Ex-jogadores de futebol profissional do Reino Unido que sofreram lesões no pé ou tornozelo durante a carreira apresentam maior probabilidade de desenvolver osteoartrite após a aposentadoria, aponta pesquisa publicada na revista Rheumatology.
O trabalho, intitulado “Lesão e injeção local e o risco de osteoartrite no pé/tornozelo: um estudo de caso-controle em jogadores de futebol profissionais aposentados do Reino Unido”, analisou 424 ex-atletas entre agosto de 2020 e outubro de 2021.
Principais resultados
Entre os participantes diagnosticados com osteoartrite, 73% relataram ter sofrido lesões significativas no pé ou tornozelo enquanto atuavam. Além disso, 75% declararam ter recebido injeções de corticosteroides ao longo da carreira para controlar dores e inflamações.
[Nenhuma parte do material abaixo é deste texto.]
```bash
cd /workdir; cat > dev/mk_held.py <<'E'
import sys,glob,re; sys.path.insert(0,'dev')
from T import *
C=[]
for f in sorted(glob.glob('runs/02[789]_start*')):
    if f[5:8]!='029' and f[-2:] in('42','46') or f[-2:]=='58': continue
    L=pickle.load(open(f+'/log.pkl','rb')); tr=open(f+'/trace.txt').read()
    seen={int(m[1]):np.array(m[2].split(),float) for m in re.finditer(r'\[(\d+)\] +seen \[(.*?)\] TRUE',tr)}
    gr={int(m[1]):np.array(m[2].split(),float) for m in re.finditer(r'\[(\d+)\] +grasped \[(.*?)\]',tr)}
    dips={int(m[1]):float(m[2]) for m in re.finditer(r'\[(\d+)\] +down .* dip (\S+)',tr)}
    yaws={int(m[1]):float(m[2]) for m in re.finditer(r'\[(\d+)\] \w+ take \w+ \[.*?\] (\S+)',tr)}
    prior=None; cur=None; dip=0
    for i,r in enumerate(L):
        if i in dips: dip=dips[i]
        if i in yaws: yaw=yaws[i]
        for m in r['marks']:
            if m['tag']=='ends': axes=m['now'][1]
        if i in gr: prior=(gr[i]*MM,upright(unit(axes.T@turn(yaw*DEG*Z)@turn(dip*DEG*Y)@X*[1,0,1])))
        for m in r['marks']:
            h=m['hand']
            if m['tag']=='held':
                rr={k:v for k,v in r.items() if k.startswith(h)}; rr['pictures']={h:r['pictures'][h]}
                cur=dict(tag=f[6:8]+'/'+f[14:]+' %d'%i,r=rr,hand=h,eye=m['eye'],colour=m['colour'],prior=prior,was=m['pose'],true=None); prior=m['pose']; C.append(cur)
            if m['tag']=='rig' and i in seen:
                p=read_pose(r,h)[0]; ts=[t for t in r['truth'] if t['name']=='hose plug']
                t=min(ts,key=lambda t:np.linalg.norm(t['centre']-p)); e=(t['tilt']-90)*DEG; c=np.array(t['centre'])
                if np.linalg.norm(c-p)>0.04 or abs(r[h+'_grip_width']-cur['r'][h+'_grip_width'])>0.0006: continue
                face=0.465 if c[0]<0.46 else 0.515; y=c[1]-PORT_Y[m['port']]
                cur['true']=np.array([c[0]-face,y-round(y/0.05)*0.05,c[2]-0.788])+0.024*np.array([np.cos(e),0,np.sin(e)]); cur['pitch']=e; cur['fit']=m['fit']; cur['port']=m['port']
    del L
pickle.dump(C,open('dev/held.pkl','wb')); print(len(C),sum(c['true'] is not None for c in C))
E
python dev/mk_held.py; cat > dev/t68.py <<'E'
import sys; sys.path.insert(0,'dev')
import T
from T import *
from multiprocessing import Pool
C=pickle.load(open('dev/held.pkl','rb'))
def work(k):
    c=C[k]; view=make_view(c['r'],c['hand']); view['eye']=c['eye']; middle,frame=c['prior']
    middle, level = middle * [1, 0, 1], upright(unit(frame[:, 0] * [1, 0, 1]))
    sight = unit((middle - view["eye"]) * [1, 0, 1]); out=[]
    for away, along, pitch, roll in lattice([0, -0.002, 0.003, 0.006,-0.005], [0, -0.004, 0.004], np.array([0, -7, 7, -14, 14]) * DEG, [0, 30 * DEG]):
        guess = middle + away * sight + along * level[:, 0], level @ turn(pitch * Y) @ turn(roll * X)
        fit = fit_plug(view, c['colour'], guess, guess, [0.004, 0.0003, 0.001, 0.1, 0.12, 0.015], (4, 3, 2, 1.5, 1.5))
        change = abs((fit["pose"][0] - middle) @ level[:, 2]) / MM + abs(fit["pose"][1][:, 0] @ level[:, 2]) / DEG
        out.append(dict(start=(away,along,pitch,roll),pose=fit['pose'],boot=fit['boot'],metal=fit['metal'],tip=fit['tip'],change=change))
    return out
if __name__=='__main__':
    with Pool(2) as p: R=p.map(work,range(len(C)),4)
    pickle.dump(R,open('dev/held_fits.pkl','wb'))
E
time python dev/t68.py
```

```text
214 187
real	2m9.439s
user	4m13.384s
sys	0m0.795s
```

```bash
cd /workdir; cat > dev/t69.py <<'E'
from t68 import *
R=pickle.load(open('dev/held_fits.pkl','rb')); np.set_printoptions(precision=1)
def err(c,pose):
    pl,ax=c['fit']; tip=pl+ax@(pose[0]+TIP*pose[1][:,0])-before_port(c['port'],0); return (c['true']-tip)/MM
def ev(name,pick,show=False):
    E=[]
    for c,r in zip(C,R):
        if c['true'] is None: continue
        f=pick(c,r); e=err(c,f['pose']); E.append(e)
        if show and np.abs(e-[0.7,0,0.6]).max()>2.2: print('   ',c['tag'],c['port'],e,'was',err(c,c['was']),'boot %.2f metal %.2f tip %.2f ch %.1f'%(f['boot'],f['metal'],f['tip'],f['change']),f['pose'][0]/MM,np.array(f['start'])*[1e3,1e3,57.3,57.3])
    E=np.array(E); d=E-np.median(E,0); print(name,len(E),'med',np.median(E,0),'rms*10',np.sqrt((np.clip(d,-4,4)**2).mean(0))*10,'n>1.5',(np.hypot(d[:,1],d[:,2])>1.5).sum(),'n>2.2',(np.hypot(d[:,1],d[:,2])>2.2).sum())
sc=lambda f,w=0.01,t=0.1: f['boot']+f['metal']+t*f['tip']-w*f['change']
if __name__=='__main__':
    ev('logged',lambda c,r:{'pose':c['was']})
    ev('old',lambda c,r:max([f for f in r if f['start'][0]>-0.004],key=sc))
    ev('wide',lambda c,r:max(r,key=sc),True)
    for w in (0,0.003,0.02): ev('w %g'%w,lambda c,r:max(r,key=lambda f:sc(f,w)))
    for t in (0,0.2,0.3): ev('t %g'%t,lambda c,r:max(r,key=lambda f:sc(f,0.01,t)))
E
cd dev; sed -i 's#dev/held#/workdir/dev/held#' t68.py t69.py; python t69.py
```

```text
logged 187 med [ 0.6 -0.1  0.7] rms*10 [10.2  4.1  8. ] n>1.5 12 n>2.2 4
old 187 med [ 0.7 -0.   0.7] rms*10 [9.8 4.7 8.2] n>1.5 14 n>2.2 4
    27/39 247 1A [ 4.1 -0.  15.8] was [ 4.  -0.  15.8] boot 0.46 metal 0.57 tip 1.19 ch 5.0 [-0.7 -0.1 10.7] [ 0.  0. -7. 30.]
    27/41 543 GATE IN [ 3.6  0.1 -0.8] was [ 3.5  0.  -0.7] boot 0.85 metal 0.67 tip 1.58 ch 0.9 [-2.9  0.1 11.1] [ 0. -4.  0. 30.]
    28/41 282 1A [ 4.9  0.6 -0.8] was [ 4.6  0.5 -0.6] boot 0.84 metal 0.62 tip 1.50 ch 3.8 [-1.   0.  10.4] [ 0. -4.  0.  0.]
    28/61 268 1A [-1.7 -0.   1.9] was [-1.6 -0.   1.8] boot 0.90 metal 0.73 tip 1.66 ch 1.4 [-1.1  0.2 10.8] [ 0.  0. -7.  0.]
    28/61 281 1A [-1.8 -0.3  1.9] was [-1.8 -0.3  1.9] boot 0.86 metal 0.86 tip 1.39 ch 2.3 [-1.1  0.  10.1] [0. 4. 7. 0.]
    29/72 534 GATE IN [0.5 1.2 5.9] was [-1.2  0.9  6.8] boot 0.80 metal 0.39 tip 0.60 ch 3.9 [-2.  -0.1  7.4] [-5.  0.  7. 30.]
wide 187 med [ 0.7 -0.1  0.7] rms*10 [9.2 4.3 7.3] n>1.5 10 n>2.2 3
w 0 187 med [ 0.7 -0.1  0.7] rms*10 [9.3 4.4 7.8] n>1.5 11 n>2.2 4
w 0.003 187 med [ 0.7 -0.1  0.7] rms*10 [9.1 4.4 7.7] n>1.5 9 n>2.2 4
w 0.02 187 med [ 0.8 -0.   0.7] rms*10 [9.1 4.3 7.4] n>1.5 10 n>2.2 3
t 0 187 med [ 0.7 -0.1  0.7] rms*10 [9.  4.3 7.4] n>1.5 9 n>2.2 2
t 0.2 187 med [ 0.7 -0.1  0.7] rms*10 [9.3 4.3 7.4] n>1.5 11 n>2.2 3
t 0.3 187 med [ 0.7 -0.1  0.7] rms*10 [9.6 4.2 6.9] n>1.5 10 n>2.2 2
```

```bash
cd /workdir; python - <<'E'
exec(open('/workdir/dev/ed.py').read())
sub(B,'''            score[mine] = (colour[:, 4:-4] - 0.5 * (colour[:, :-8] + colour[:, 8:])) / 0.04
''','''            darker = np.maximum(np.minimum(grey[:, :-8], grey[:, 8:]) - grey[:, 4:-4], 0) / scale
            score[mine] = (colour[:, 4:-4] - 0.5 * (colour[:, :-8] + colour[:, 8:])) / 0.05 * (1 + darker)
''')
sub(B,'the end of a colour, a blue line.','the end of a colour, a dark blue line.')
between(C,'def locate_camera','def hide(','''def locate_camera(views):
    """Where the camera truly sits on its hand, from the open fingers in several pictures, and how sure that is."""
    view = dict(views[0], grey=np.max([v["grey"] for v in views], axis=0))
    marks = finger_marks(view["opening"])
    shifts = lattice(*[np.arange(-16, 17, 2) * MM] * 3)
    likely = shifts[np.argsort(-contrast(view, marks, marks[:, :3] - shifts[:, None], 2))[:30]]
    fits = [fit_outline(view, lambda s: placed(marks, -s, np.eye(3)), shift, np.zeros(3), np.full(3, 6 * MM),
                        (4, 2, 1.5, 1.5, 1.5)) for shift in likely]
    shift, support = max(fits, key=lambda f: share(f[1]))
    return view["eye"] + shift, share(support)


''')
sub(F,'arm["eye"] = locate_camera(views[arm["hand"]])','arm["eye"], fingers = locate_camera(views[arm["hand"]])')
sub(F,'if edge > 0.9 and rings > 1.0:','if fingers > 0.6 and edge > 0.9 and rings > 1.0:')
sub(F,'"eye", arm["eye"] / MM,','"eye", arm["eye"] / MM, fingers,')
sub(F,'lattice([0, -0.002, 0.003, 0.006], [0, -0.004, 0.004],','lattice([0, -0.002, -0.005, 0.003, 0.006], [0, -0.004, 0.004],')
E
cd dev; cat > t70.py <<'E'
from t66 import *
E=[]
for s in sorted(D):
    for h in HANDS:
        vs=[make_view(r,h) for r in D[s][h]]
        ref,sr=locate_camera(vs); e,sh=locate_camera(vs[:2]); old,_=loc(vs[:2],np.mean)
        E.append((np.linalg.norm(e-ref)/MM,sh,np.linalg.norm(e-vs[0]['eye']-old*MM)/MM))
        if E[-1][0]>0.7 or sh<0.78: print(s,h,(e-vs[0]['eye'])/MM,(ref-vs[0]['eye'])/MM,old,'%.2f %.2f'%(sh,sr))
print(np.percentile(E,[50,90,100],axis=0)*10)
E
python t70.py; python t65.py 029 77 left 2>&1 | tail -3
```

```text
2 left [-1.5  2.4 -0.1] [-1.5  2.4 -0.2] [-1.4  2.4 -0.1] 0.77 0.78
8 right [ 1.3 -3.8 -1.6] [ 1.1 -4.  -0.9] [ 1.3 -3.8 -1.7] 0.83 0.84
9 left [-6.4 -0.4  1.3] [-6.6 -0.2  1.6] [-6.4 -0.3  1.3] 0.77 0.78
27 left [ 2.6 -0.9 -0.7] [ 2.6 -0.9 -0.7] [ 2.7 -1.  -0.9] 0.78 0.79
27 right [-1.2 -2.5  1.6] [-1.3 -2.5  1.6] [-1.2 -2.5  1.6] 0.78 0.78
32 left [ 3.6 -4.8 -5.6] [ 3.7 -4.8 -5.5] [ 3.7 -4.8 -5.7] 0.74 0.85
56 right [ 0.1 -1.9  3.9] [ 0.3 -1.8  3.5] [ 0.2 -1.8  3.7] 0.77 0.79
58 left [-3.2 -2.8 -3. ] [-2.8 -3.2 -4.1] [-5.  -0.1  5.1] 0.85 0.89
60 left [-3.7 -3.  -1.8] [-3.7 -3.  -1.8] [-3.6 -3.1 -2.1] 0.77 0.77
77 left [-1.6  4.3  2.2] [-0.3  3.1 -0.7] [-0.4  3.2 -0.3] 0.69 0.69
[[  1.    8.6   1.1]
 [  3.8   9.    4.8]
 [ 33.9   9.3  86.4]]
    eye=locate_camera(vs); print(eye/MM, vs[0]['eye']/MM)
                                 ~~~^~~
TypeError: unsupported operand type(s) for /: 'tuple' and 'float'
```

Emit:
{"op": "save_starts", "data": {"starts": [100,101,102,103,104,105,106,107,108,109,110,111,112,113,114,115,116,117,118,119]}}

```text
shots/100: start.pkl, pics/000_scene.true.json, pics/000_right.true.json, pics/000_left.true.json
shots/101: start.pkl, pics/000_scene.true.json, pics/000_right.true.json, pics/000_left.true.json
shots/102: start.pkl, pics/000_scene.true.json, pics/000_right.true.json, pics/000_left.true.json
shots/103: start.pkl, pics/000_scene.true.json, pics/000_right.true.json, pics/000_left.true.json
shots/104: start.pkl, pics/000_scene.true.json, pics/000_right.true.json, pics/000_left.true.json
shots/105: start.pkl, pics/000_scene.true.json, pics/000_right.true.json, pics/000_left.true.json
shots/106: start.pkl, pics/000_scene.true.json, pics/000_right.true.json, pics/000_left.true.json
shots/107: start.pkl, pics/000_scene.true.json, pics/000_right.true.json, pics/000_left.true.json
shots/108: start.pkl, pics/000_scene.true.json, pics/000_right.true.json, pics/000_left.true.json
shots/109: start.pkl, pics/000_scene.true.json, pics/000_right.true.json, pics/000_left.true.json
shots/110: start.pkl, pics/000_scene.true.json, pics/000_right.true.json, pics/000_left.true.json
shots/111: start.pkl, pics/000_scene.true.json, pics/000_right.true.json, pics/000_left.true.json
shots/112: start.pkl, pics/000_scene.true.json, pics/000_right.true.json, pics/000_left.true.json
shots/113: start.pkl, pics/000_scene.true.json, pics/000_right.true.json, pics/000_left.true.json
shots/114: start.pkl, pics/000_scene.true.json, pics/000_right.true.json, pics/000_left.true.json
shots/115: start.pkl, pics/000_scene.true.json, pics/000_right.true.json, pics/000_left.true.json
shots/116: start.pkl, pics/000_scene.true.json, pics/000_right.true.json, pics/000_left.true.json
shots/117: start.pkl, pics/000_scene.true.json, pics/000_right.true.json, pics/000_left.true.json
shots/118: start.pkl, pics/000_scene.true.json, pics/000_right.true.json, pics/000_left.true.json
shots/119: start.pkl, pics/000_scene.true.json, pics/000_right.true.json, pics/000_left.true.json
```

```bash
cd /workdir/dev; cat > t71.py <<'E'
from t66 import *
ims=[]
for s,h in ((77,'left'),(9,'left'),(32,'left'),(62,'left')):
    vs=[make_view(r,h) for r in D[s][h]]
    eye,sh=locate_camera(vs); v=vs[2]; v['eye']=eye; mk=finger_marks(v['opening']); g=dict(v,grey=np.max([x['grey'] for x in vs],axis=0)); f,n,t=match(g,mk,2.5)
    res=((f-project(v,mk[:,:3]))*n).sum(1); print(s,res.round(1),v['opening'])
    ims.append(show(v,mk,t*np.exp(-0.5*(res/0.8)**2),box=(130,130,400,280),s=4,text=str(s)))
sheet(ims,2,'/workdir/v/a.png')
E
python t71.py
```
Injeções frequentes e desgaste articular
De acordo com os autores, o uso repetido de cortisona, em alguns casos mais de quatro aplicações por temporada, pode acelerar a degeneração da cartilagem e agravar problemas articulares a longo prazo. “Nossas descobertas mostram que lesões significativas no pé ou tornozelo são um fator de risco importante e modificável para osteoartrite em fases posteriores da vida”, afirmou o pesquisador-chefe Weiya Zhang.
Contexto das lesões
No futebol profissional, traumas nessas regiões são comuns por causa da alta velocidade, saltos e mudanças bruscas de direção. Para antecipar o retorno aos gramados, atletas costumam recorrer a injeções de corticosteroides, anestésicos locais ou plasma rico em plaquetas, terapias que aliviam a dor de forma temporária, mas podem mascarar danos estruturais mais profundos.
Imagem: matimix
Os pesquisadores recomendam atenção médica contínua e estratégias de prevenção de lesões durante e após a carreira esportiva para reduzir a incidência de osteoartrite entre ex-atletas.